So do linear functions, you know. I guess you mean that the
square root of an *integer* can be irrational. On the other hand, the
cosine of (2*pi) is 1, very rational. I think you will have to phrase
your discussion with care.
> They
> are part of a large family called transcendental functions.
True, but to prove that "sine" is not an algebraic function, for example,
is not for a high school course. On the other hand, any student of
trigonometry ought to be able to understand that cos(arctan x) =
1/(sqrt(1+x^2)), an algebraic function defined for all real x. Most
calculus students have trouble with this one, because it turns up too
suddenly, in connection with derivatives.

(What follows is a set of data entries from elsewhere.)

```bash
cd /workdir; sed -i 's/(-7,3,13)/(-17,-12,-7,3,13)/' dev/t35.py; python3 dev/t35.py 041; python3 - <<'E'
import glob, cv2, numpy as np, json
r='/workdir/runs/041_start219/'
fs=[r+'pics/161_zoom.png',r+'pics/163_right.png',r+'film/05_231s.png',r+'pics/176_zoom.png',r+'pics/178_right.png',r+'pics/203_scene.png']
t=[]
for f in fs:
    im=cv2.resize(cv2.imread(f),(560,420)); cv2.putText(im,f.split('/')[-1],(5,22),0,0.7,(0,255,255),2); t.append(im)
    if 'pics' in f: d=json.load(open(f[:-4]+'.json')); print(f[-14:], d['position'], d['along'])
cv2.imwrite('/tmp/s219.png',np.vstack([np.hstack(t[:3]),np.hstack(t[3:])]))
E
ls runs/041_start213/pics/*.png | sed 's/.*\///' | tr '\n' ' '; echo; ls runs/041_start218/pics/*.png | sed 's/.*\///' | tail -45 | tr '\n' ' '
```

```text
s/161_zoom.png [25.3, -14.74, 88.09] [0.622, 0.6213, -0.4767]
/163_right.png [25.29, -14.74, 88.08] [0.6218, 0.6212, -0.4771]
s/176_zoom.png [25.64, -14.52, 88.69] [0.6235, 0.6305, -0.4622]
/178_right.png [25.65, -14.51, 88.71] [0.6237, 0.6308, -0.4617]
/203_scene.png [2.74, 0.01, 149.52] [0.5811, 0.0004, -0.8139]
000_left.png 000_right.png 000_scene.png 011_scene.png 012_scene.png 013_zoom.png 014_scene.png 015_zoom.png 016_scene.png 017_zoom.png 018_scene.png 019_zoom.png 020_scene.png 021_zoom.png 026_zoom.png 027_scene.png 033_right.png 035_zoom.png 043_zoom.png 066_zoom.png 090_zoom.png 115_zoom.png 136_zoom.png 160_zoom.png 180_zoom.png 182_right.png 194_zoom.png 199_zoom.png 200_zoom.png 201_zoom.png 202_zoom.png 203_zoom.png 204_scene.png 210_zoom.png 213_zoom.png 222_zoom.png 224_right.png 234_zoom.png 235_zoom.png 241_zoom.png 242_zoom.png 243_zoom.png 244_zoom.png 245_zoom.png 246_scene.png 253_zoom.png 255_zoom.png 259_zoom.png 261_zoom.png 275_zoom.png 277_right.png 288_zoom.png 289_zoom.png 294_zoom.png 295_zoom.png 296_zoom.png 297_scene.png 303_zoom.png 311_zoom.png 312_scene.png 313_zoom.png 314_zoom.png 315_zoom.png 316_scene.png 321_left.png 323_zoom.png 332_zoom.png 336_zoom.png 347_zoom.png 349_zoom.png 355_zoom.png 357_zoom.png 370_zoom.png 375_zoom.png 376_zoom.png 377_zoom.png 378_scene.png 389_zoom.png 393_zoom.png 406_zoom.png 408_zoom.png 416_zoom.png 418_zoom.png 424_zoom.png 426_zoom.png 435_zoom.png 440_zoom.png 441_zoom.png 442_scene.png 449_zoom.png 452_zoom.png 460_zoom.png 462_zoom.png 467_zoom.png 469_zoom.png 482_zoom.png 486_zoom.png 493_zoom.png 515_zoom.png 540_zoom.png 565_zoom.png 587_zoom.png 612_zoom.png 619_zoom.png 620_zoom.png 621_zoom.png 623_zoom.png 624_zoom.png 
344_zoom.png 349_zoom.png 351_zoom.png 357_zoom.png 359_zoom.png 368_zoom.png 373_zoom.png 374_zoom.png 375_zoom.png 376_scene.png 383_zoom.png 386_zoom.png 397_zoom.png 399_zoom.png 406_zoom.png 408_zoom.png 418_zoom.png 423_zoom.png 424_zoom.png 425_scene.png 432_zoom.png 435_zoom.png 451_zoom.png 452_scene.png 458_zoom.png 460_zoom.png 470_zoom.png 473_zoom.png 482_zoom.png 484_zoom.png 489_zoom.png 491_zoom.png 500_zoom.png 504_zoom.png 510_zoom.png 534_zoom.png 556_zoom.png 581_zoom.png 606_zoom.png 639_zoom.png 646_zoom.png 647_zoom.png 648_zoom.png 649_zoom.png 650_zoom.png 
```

> Throw in a little history.
Now you're talking! To carry back the formula for cos(A+B) to ancient
times is, however, not easy. There is a proof of the equivalent
attributed to Ptolemy, but it requires quite a bit of knowledge of Euclid
to follow it. But even if a trig class doesn't get the full story, it is
very good to tell as much of the chronological story as possible. On the
other hand, historical trigonometry is not about periodic functions, but
is confined to angles inscribed in circles somewhere, i.e. angles that
can occur in triangles; and the extension of the trig functions to larger
domains is more recent. Here, history can be mischievous if one is not
careful. Old fashioned trig books would give a definition of sine as a
ratio in a right triangle, hence for acute angles only, and then extend
the definition to the other quadrants by a woefully long list of
adjustments. From a strictly historical point of view that may be more
or less the way it happened, but it is better to give the y/r definition
as soon as possible, and *use* it, either in talking about complex
numbers or about polar coordinates in general. And then *use* complex
numbers for something as soon as possible, e.g. De Moivre's theorem for
roots of unity, or any other complex number, according to how much time
your curriculum gives you for such impractical things.
Mention some (diverse) applications. Tie it in to
> what they already know. Give an idea about where this course leads to. That
> to me is "motivation."
>
Here is some motivation for trig functions, apart from solving
triangles, and apart from more sophisticated applications such as
alternating current and Fourier Series descriptions of musical tones:
Roots: How come there are two square roots of a positive number
but only one cube root? How come there are *no* square roots of a
negative number, but one cube root? What about fourth roots? nth roots?
Directions: In Manhattan one tells a stranger how to get
somewhere by saying it is five blocks north and two blocks west from
where you are. In an Iowa cornfield, what do you tell him? And then,
when the building developer spoils the landscape with housing or office
buildings, how do you change the Iowa description back to the New York style?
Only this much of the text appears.